The turning point came when she actually realized that she was the bottleneck of her own business. “I couldn’t keep scaling something that depended solely on me. I had to build something that could grow without me,” she said, adding that she ended up hiring people to help her with her projects.
She also evolved her strategy as she moved from just talking about what’s broken in the rehab world to working on solutions that can help fix it. Rebuildr is intended to be a “complete shift from localized reactive care to a proactive, holistic mode,” Cannon said, “combining consumer solutions, clinicians, education and the software to deliver it all at scale.”
She was introduced to the team at Slow Ventures through a friend who invited her to one of the company’s events in Austin. “I had no intention of raising capital,” she said. “I didn’t even look up. I didn’t even prepare a deck.” Still, she connected with Megan Lightcap, an investor at Slow, and told her about what she was building with Rebuildr.

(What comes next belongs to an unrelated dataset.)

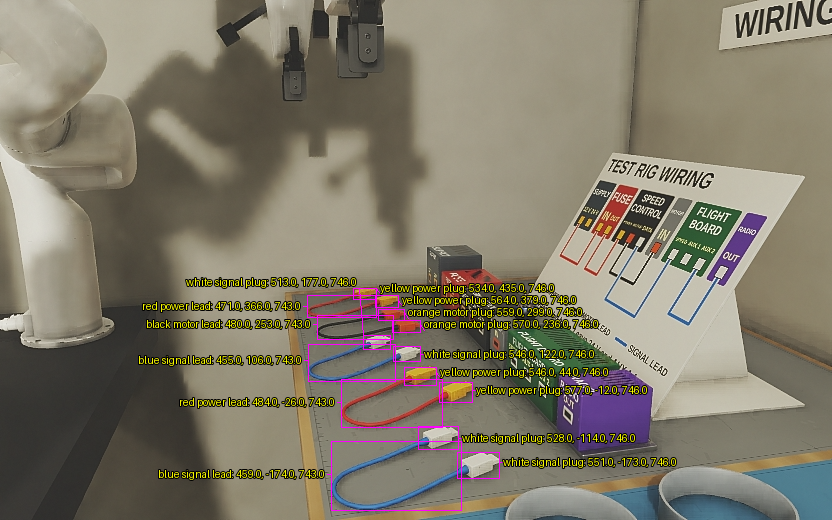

“The conversation sparked something,” Cannon said, adding that Slow has helped her “imagine a version of Rebuilder that’s even bigger” than she imagined.
Other personal trainer software out there include TrainHeroic, Trainerize and Everfit. Rudder hopes her product, Rebuildr, fundamentally reshapes the rehab industry.
“I want to make high-quality rehab available anywhere in the world, not limited by geography, insurance or 30-minute appointments,” she said.